Background: Imatinib mesylate is a selective tyrosine-kinase inhibitor used in the treatment of multiple cancers, most notably chronic myelogenous leukemia. There is evidence that imatinib can induce cardiotoxicity in cancer patients. Our hypothesis is that imatinib alters calcium regulatory mechanisms and can contribute to development of pathological cardiac hypertrophy.

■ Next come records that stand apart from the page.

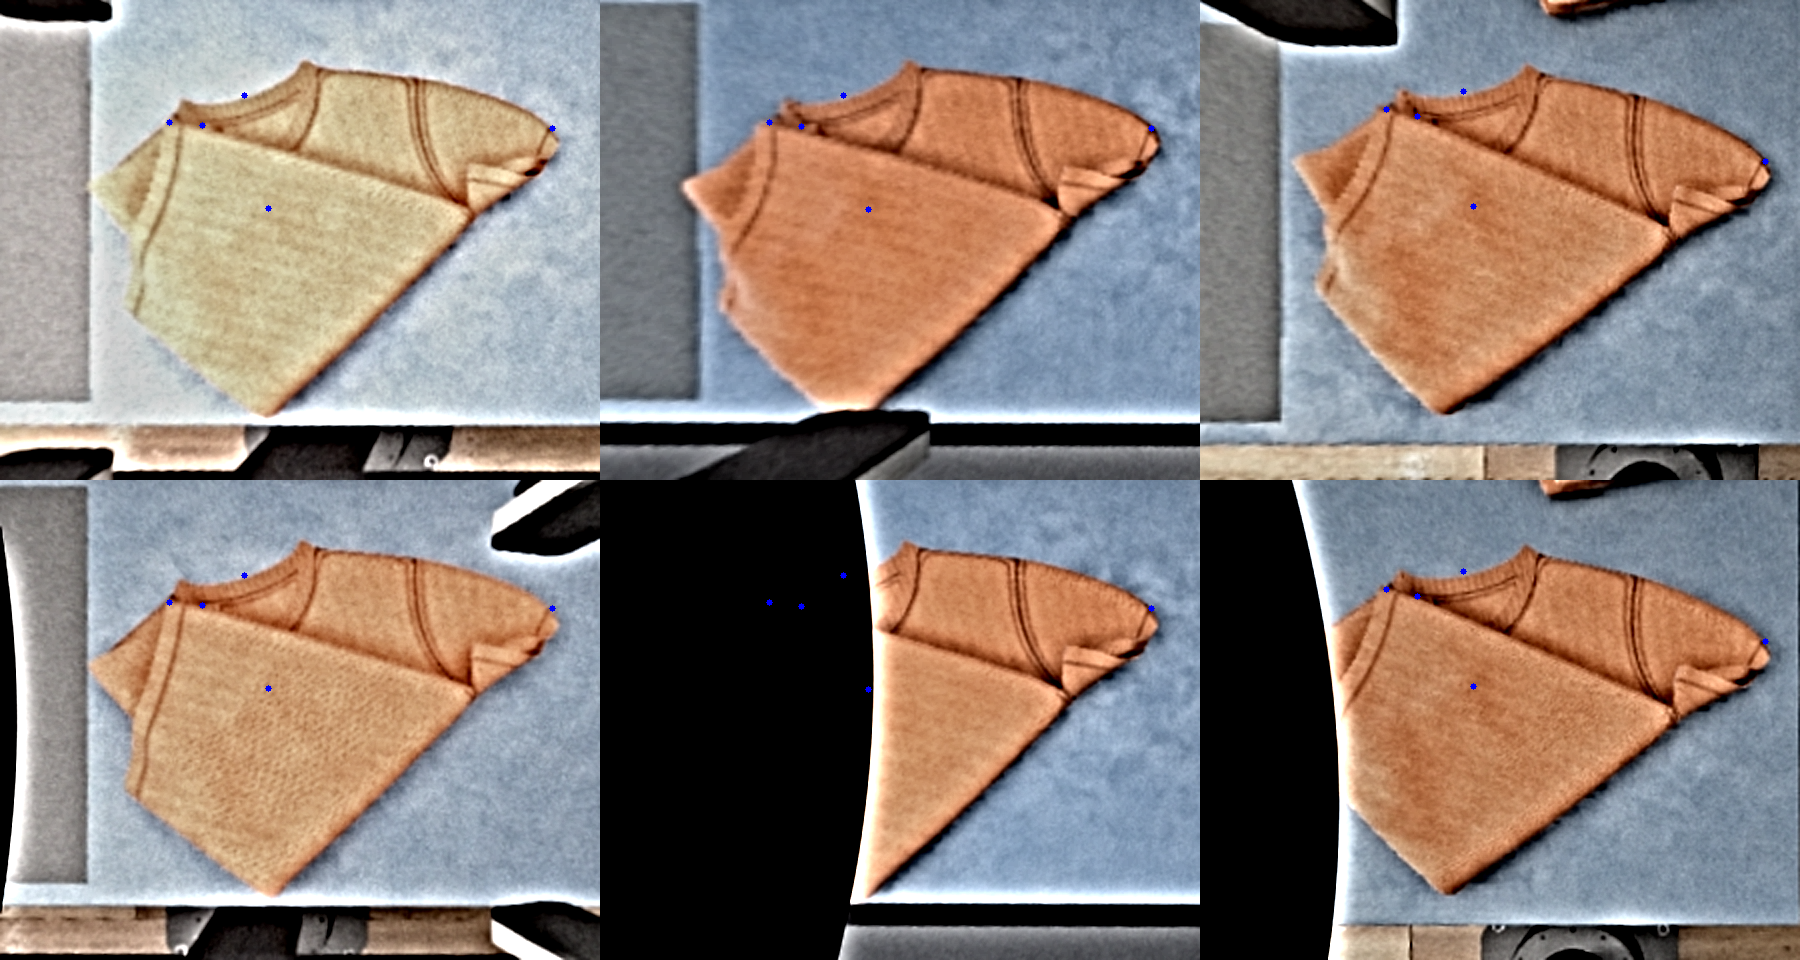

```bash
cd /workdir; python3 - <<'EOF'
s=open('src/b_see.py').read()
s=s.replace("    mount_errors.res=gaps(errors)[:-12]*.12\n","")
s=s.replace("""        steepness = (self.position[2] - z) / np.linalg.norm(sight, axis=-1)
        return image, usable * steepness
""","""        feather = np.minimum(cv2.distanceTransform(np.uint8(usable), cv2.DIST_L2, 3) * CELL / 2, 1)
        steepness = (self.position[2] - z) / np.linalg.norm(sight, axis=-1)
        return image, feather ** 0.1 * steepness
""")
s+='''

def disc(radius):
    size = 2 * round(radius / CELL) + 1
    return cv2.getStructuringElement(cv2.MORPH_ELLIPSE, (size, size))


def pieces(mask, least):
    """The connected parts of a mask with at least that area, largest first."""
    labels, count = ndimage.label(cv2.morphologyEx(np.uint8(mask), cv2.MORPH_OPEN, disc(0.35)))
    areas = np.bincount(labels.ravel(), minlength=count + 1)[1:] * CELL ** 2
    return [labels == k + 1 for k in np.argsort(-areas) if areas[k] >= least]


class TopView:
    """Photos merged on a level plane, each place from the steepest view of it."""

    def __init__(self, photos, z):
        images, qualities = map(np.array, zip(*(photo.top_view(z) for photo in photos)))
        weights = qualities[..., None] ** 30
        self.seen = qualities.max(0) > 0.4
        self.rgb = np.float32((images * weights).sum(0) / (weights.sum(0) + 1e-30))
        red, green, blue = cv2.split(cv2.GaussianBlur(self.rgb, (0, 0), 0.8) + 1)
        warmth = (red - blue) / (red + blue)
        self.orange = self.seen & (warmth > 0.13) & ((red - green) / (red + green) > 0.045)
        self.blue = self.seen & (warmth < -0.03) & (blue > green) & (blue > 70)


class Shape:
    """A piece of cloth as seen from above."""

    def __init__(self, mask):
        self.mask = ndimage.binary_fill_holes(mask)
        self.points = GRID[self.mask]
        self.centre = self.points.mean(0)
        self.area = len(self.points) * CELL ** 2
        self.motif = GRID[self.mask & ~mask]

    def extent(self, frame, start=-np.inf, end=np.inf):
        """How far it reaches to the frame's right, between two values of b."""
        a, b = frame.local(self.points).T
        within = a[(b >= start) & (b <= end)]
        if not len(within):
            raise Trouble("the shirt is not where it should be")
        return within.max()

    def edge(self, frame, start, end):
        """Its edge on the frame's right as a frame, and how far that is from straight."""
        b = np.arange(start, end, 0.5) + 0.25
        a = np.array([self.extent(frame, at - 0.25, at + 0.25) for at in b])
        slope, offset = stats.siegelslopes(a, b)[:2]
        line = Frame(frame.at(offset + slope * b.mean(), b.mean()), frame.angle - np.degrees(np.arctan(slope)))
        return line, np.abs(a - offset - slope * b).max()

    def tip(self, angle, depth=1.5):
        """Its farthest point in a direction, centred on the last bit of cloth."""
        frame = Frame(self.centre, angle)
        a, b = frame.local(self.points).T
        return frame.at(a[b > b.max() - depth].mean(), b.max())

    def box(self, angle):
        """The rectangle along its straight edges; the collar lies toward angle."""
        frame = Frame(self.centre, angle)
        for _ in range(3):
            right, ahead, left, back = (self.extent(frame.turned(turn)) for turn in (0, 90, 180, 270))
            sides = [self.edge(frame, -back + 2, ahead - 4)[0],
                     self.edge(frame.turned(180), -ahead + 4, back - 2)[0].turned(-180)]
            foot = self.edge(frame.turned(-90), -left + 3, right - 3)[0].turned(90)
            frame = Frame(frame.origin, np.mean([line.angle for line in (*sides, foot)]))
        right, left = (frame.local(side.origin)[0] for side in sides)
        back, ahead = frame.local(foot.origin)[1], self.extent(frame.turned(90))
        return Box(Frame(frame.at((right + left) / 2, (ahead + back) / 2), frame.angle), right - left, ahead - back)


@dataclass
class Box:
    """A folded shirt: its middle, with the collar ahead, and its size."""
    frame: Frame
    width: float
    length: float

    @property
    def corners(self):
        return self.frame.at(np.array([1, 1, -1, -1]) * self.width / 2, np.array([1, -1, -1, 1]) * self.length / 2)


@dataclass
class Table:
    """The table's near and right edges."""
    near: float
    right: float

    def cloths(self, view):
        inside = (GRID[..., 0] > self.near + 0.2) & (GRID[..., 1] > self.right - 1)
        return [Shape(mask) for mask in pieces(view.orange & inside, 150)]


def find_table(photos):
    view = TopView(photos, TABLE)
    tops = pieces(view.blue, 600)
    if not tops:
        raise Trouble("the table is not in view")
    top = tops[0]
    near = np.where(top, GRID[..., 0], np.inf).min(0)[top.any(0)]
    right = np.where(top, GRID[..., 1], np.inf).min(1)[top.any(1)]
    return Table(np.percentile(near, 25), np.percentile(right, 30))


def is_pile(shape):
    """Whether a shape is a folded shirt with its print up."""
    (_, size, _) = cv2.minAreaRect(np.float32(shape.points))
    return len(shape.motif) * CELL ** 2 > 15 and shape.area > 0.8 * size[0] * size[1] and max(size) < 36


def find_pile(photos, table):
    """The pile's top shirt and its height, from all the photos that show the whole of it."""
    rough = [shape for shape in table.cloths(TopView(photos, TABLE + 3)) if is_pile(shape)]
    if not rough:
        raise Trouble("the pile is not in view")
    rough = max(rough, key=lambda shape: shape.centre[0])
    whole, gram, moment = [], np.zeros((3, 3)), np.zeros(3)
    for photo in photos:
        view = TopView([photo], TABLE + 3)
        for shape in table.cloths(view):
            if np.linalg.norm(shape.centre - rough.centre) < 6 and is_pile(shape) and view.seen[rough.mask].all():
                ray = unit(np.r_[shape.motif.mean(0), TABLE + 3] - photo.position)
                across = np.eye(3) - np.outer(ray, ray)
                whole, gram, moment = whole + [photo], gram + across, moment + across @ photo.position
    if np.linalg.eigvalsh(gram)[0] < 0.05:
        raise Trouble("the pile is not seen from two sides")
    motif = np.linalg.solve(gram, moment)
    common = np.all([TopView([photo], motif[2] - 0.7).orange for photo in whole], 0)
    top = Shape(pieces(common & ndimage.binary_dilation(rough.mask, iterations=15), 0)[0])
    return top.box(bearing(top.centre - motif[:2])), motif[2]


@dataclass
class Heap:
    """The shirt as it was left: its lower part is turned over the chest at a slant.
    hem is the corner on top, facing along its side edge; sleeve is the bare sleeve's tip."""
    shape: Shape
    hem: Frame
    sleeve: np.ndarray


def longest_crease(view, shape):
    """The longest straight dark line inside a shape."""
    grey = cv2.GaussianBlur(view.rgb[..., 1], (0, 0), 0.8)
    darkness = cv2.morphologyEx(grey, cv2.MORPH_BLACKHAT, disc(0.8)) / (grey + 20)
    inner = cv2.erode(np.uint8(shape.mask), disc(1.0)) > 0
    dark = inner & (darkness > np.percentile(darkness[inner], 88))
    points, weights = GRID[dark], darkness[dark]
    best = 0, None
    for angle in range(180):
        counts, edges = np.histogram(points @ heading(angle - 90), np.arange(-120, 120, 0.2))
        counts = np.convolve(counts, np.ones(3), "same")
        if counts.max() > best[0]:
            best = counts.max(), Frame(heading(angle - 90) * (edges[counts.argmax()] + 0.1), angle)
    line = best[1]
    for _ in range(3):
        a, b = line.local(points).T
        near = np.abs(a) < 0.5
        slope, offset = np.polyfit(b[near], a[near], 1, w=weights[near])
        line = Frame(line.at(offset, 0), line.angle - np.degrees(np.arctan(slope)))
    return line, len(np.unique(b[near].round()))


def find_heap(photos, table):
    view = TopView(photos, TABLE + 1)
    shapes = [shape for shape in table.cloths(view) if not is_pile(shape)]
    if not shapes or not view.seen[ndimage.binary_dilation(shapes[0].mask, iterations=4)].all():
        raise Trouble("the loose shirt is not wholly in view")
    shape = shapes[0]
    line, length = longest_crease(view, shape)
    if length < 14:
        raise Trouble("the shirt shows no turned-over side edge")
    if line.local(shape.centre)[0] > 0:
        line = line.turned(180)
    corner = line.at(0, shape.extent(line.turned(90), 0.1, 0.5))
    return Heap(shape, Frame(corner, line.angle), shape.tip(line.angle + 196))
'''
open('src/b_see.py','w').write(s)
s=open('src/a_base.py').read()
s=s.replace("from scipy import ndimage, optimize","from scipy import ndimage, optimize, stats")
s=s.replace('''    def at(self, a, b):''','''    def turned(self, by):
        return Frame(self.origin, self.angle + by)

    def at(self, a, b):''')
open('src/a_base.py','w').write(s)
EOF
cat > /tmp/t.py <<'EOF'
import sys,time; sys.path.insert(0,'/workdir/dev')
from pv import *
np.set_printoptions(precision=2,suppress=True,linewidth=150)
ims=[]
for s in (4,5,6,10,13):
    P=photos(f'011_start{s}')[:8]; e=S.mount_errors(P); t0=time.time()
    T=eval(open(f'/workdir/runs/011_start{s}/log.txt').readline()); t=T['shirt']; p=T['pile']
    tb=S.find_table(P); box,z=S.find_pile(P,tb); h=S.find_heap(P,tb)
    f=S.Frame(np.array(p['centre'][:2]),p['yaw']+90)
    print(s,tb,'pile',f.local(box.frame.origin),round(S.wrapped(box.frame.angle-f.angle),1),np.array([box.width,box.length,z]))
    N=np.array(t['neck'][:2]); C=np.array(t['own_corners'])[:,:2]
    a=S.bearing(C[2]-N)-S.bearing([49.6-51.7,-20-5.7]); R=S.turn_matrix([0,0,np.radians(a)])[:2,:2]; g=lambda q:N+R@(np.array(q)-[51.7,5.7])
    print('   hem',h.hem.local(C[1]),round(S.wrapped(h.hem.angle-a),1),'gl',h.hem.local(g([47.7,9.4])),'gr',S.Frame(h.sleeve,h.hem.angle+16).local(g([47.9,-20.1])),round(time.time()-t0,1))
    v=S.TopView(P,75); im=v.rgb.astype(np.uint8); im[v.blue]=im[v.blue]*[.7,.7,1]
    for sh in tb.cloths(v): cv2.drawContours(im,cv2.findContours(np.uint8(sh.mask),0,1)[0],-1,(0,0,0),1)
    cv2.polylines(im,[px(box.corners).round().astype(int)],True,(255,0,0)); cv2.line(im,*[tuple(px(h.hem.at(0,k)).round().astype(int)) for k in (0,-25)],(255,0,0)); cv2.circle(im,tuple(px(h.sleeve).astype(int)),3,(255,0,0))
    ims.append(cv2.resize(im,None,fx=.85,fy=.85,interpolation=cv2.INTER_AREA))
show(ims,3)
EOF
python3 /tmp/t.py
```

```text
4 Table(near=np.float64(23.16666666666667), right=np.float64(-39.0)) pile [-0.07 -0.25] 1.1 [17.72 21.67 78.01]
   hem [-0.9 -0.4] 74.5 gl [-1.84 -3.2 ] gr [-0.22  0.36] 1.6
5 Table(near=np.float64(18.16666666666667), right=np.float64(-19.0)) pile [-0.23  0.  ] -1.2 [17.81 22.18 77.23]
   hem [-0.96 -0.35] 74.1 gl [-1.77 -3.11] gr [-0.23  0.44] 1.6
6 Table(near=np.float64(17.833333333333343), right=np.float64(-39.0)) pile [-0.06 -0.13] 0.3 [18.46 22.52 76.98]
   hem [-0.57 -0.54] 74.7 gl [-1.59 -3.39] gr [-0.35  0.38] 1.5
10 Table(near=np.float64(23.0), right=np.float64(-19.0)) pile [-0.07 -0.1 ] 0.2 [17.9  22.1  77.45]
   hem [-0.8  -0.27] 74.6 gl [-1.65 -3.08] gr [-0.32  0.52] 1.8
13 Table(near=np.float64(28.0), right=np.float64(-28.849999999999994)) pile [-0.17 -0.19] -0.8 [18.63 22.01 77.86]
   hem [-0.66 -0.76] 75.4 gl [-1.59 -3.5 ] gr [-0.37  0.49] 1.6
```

Methods And Results: Neonatal rat ventricular myocytes (NRVMs) were treated with clinical doses (low: 2 μM; high: 5 μM) of imatinib and assessed for molecular changes. Imatinib increased peak systolic Ca(2+) and Ca(2+) transient decay rates and Western analysis revealed significant increases in phosphorylation of phospholamban (Thr-17) and the ryanodine receptor (Ser-2814), signifying activation of calcium/calmodulin-dependent kinase II (CaMKII). Imatinib significantly increased NRVM volume as assessed by Coulter counter, myocyte surface area, and atrial natriuretic peptide abundance seen by Western. Imatinib induced cell death, but did not activate the classical apoptotic program as assessed by caspase-3 cleavage, indicating a necrotic mechanism of death in myocytes. We expressed AdNFATc3-green fluorescent protein in NRVMs and showed imatinib treatment significantly increased nuclear factor of activated T cells translocation that was inhibited by the calcineurin inhibitor FK506 or CaMKII inhibitors.

Conclusion: These data show that imatinib can activate pathological hypertrophic signaling pathways by altering intracellular Ca(2+) dynamics. This is likely a contributing mechanism for the adverse cardiac effects of imatinib.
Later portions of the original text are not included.